DETROIT - Victor Mercado is a tough, short, and pudgy engineer who came here a year and a half ago to do a vital and largely thankless job. He is the man who runs Detroit's Water and Sewerage Department, most of whose customers don't live or work in the city at all, but in the suburbs and beyond. If he does a good job, nobody ever pays attention to him.
But if his department, some of whose pipes are well over a century old, should suffer a massive breakdown - well, imagine 4 million people without running water and with no plumbing, and you'll forget all about the Iowa caucuses in a hurry. Once upon a time, nearly everyone lived in Detroit, and what tiny suburbs existed were more than happy to be able to buy service from the city. Today, the population has moved out, and the water and sewer lines have expanded with them. Detroit's water pipes alone run 3,796 miles. But the era of good feeling is much shorter.
Today, more than a third of all Michiganders depend on Detroit for water. In some cities, water has been used as a weapon, to force outlying areas to annex themselves to a city. In Detroit, annexation is politically impossible. And since the city runs the system, suburbanites - especially, their politicians - often scream bloody murder when there is a rate increase, as there is now almost every year.
Nobody says it openly, but everybody has heard the whispers that the blacks who live in and run Detroit just want to fleece the wealthier white suburbanites. Naturally, many Detroiters see the suburban reaction as just one more case of more affluent whites wanting to get out of paying their fair share.
All this tends to exasperate Mr. Mercado, a no-nonsense type who, apart from occasionally lusting after a 1956 Crown Victoria, is mainly interested in efficiency - and a little more understanding. When asked what one thing he would most like to help him do his job better, he doesn't ask for more workers or more money for the system.

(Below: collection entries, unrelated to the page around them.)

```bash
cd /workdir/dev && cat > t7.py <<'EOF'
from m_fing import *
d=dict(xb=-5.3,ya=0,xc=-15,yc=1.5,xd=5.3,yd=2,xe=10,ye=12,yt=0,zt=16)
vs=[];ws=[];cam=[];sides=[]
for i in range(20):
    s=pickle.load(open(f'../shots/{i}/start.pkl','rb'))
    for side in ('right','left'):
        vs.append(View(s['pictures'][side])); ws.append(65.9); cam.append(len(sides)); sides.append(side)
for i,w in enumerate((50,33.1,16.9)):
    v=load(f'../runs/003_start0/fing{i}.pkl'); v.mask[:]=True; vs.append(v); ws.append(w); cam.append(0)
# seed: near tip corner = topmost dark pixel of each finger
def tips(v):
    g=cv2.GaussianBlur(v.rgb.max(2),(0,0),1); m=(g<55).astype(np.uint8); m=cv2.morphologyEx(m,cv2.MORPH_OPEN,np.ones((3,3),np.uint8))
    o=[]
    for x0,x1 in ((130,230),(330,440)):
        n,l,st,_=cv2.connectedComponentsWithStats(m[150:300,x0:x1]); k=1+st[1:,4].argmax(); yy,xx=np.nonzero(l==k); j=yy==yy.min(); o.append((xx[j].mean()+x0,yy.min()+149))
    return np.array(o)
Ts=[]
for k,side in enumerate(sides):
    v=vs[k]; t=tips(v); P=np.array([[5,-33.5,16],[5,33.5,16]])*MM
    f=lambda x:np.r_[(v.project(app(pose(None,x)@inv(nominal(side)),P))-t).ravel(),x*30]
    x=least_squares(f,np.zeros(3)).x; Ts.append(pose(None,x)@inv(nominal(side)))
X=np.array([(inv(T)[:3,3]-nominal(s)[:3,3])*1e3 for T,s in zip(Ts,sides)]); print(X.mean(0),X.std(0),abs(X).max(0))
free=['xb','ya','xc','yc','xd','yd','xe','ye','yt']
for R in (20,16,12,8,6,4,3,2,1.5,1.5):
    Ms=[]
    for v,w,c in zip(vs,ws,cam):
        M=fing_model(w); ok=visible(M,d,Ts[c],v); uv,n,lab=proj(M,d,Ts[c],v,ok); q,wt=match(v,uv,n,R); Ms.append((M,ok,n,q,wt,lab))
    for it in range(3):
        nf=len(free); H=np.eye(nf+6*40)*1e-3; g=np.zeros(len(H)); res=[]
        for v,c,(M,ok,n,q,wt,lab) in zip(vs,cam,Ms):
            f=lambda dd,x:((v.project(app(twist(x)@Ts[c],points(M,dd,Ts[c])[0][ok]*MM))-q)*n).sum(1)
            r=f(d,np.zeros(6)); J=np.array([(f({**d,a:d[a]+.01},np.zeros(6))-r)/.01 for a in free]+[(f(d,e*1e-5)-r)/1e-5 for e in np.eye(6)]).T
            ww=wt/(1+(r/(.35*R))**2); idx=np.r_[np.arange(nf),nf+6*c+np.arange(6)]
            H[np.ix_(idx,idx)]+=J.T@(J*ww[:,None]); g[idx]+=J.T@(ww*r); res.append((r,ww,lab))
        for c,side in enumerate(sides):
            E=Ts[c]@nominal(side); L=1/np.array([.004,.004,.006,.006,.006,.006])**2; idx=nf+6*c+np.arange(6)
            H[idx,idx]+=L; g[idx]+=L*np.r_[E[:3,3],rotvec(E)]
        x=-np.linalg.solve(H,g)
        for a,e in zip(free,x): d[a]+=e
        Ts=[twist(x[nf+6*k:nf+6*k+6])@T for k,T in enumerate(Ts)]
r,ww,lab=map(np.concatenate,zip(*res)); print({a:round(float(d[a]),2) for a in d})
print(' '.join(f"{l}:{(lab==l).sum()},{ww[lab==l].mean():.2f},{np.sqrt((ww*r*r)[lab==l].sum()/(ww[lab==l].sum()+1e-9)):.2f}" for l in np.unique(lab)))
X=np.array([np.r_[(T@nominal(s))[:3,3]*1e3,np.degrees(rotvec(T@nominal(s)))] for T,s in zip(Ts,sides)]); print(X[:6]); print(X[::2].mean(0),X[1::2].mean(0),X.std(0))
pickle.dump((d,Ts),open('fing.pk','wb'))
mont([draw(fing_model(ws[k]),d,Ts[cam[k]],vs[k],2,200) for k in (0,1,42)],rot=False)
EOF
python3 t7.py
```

"What I would really like to see here is a better understanding between the suburbs and Detroit about how actually we do our work. And that way we wouldn't have as much of a conflict as we do now."
Mr. Mercado isn't naturally on anyone's side in this old and dreary racial and geographic divide. He is neither Anglo, African-American, nor a native of these parts. A 52-year-old Hispanic guy from the Bronx, he has spent his life working in and on a wide variety of public and private water and sewer systems from Delaware to Puerto Rico.
He knows what it is to go down a broken sewer main and look at a problem.
The good news is that Detroit's system is really not in terrible shape, he says. "The water itself is the best or among the best in the nation." The rates are reasonable, and the facilities, while in some cases aging, seem to work tolerably well.
Then why is Mr. Mercado going to ask for a water rate increase that will average 7.5 percent a year? That follows a 9 percent raise last year, both numbers substantially more than inflation. In fact, if approved, some suburbs will pay considerably more than that.
The reason, he argues persuasively, has nothing to do with trying to make money off the suburbs - or indeed to make a profit at all. "I think there is a lack of understanding as to how rates are set," he said. "People should come to our board meetings - they are open to the public, and they are posted on our web site (www.dwsd.org). What we charge the suburbs is based on cost of service. This has something to do with how far away they are - but also on how much water they use and how consistently they use it."
The suburbs also piggyback their own charges, and rate increases, onto the city's, which sometimes leaves suburbanites the impression that their entire bill goes to downtown Detroit, when it may be less than half.
Rates are set based on the cost of providing services at peak usage times. (For sewer use, the peak is always during commercial breaks in the Super Bowl.)
"Basically, we are keeping our costs flat. The only increases are because of capital improvements," he said. Last year, a water main broke on the east side that dated to 1877, a year when Detroit had barely 100,000 people. In the summer, they often pump a billion gallons of clean water a day, and can treat even more sewage.
He gets testy when asked his salary; $240,000 - more than the mayor or the governor. Not that he doesn't earn it. Imagine what it would mean to civilization in Detroit or Toledo or any other place if the water and sewer system broke down. Making sure that most people never have reason to think about that may be the biggest part of Victor Mercado's job.